Visualisation in the modern world is essential and foundational for communication. It is easy to overload the readers senses with too much information, yet with some time and effort we can convey and impart complex ideas and structures that otherwise may be difficult to explain through the written word alone. Good visualisation is the art of simplifying, creating context, and imparting meaning to data, to tell a coherent story.
The MinFuture project seeks to provide methods and guidelines for structuring MFA data, enabling a more comprehensive understanding of mineral and material systems. Visualisation is one of the key components described in the MinFuture Pyramid, while the MinFuture Core Dimensions describe four dimensions which are key to MFA studies: stages, trade, linkages, time. We add uncertainty and stocks to this list to create six core dimensions for which visualisation might be required.

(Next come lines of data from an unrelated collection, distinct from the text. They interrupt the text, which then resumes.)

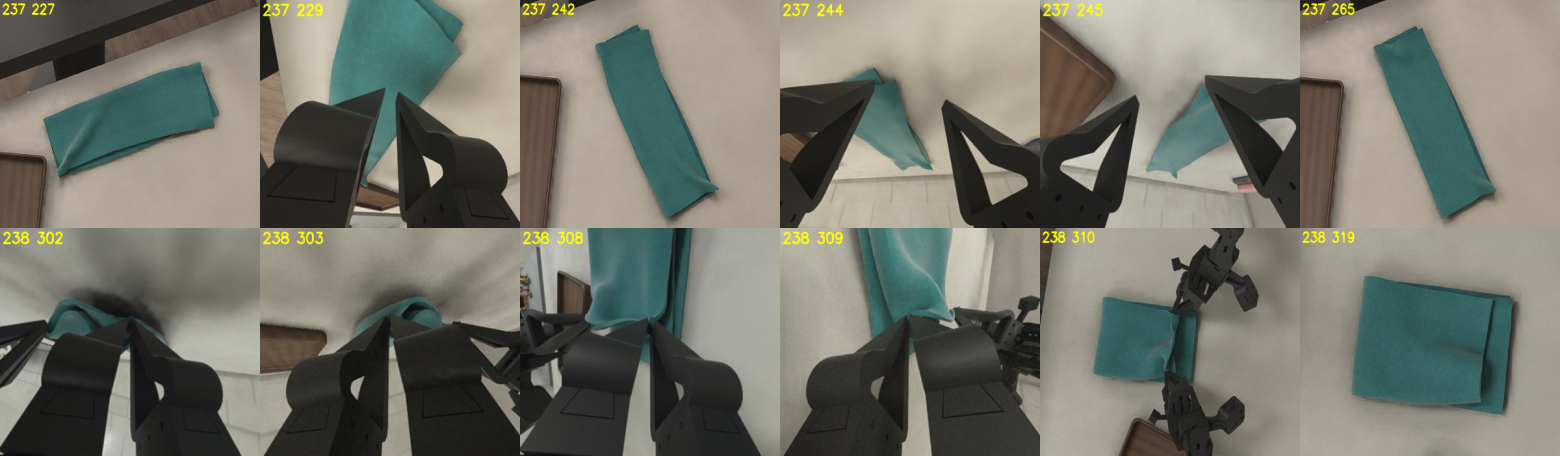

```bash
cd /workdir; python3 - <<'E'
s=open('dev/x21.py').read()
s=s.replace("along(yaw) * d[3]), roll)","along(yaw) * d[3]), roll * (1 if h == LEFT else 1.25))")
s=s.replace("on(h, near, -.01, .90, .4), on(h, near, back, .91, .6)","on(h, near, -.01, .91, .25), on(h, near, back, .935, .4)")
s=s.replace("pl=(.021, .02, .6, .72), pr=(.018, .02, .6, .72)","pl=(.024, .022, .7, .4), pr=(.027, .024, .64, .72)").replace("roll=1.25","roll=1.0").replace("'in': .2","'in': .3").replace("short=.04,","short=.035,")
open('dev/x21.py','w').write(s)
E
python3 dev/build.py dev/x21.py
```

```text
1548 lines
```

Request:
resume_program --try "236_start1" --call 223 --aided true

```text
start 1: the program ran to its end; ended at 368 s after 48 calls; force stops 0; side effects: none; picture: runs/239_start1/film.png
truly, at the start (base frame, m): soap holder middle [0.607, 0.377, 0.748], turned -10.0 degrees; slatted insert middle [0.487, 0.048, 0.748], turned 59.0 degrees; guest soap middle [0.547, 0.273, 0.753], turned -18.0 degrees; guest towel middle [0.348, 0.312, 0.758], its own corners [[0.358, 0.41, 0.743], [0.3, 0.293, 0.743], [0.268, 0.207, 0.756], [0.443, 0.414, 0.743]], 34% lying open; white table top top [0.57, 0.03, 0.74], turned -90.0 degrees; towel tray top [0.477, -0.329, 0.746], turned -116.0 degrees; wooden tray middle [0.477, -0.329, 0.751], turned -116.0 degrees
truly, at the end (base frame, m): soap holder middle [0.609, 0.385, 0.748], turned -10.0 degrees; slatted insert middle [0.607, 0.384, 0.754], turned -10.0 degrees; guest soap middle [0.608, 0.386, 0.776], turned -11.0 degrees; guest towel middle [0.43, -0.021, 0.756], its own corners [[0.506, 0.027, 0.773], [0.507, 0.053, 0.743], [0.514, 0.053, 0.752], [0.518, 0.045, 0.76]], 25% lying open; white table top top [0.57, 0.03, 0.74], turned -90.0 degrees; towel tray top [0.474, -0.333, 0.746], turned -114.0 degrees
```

Visualisation matters because it is an essential part of the way we communicate information to others. Tufte (2006) comments that ‘the world we seek to understand is profoundly multivariate’ and therefore visualisations by association must also be multivariate. The aim of the visual designer is to draw out clarity from this complexity. Two types of visualisation tools are required for telling data driven stories. Elicitation tools are used for extraction and interrogation of the MFA data, to ensure credibility and extract clear narratives. Communication tools are used to convey the data structure and narrative to the reader. The process of telling a visual story is analogous to the Google Mapping approach which takes traditional maps, creates journey options and keeps standout routes. Similarly, for visual story-telling, MinFuture sees an interactive data environment where tables of MFA data (maps) are structured, allowing the creation of data stories (journeys) and communication of these stories to decision makers (standout routes).
Review of Visualisation Theory and Principles
There is a long history of visual theorists and designers defining principles of analytical design’ with key contributors including Edward Tufte, Jacque Bertin, Stephen Few, and Jock Mackinlay. Effective visualisation is found in simplicity, data visualised in its most naked or pure form, void of frivolous additions. Tufte (2006) presents six foundational principles of analytical design for communicating the essential information in visualisations:
- Principle 1: Show comparisons, contrasts, differences.
- Principle 2: Show causality, mechanism, explanation, systematic structure.
- Principle 3: Show multivariate data.
- Principle 4: Integrate words, numbers, images, diagrams.
- Principle 5: Describe the evidence.
- Principle 6: Content must be relevant, have integrity and be of significant quality.
Bertin in his book ‘Semiology of Graphics’ (1983) describes seven foundational variables of graphical perception, which relate to the way we perceive information through sight. The illustration below shows these position and retinal variables against their strengths and weakness for displaying information as a point, area and line.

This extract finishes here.